I know the two terms in the context of a classification problem:
A classification algorithms sensitivity/specificity is defined as
sensitivity = TP / (TP + FN)
specificity = TN / (TN + FP)
I like the comparison with a fire alarm:
- If the sensitivity is high, that means it actually starts ringing when there is a fire. It could still be that FP is high, meaning it just rings all the time.
- If the specificity is high, it means it does not ring when there is no fire. It could still be that FN is high which means it does not ring when there is a fire.
Now I found a table for Influenza symptoms and I'm a bit confused what it means in this context. Does it essentially define each isolated symptom as a classification algorithm, e.g. for fever:
- I get a patient who has Influenza. I only check for fever. If the patient has fever, I conclude that he has Influenza. I'm right in 68–86% of the cases. (For simplicity, assume 77%)
- I get a patient and and apply my "fever => Influenza" logic. In 25–73% of the cases I correctly say that they don't have fever (for simplicity, assume 49%).

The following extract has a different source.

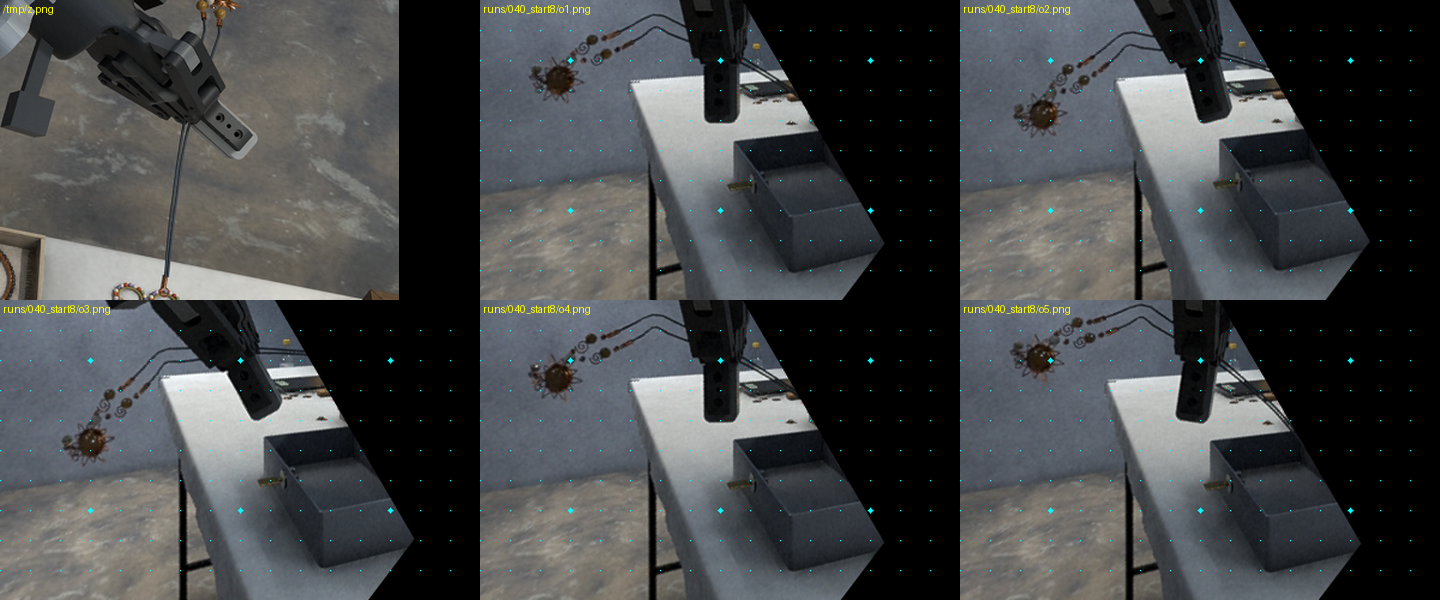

So essentially the number come from filling this table:
| | Correct Pred. (True) | Wrong Prediction (False) |
| ----------------------- | -------------------- | ------------------------ |
| Has Fever (Positive) | | |
| Has no Fever (Negative) | | |
Specificity: Hence, if I divide the number of people without fever and who also don't have influenza by the number of all people without influenza, it should be 49%? Or is it all people who visit the doctor? All people who feel sick? All people who think they have Influenza?
Sensitivity: I divide the number of people who have fever and influenza by the number of people with Influenza. Same question here: If people are asymptomatic, they probably don't go to the doctor. If there is no check if they had influenza, how can one have FN
?
Did I get something completely wrong?